According to the above advantages of ZigBee technology, we choose ZigBee to build a wireless network for data communication. Traditional method for monitoring the stage can be only performed in one loop, and when the other circuit fails, the monitoring system cannot find the fault in time. Using ZigBee technology can take advantage of WSN to connect multiple loops and then monitor multiple loops, greatly improving the efficiency of monitoring. By using the nodes in ZigBee network, we can collect real-time pressure and flow data. With establishing and running the stage network monitoring system, the stage management department can achieve the real-time operating status. When a fault occurs in one loop, the nearest maintenance personnel can be immediately informed. So it can greatly improve the response speed of stage operation failure, ensuring the failure excluded in time, and personnel can receive timely rescue, in order to protect the safe operation of the stage. By analyzing and counting stage log data, we can know the type and probability of the failure during the operation of stage. It helps to analyze the potential insecurity, provide direct data to support routine maintenance, improve the pertinence of maintenance work, and reduce maintenance costs.

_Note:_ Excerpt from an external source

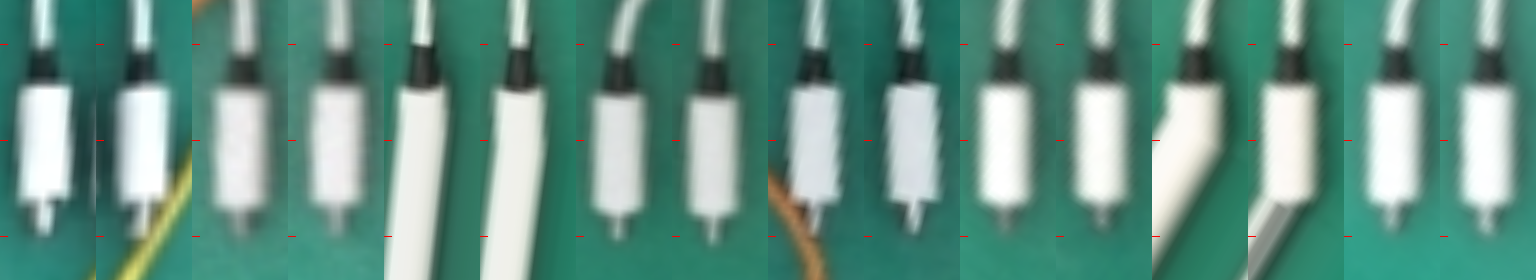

This paper is organized as follows. In Section 2, we present the composition of the stage hydraulic monitoring system. The monitoring theories are described in Section 3. In Section 4, the design of each part of the stage hydraulic monitoring system is introduced in detail. The monitoring data and analysis are discussed in Section 5, and the conclusions are drawn in Section 6.

2. Composition of the Stage Hydraulic Monitoring System

ZigBee network has three topology forms, namely, star topology, tree topology, and mesh topology [25]. Combined with the actual situation of the stage hydraulic system, and due to the limited conditions, we choose star network topology in this paper, which includes a coordinator node and a plurality of end nodes. Each end node can only communicate with the coordinator node, and communication between two end nodes must be forwarded by the coordinator node.

The system consists of three parts, that is, sensor node part, coordinator part, and PC part. It consists of a fully functional coordinator, multiple end nodes equipped with pressure, and flow sensor to achieve point to point transmission. Coordinator is connected with the PC via the serial port, and end nodes are arranged in different locations of environmental monitoring area to monitor environmental parameters through sensors on it. Finally, the monitored data of the stage hydraulic system is sent to the coordinator through the antenna in wireless method. Due to the connection between coordinator and PC, environmental monitoring results can be presented on the PC, realizing monitoring of pressure and flow of the node. The diagram of stage hydraulic system is shown in Figure 1.

The main task of this system is to monitor the pressure and flow of the stage. When the particular node index is higher than the threshold value, the monitoring system will emit an alarm to the staff. The PC receives and processes the data and then draws real-time dynamic curves, while the host computer can save the measured data of all nodes up to facilitate postviewing.

3. Monitoring Theories

Software design of the system is carried out in C language based on the Z-Stack protocol stack [26] on the programming; the software is the IAR Embedded Workbench for 8051. The system includes sensor node and coordinator node. After the formation of the coordinator electricity networks, sensor nodes automatically discover and join the network. Coordinator node is responsible for sending and receiving data and communicating with the PC. While the sensor node can send and receive data, the data cannot be forwarded.

During the experiment, let each node (including the coordinator and a plurality of end devices) download IAR program via an emulator which has been compiled. As the download completed, reset the node and install the antenna, and then reboot the node, so the node can start working.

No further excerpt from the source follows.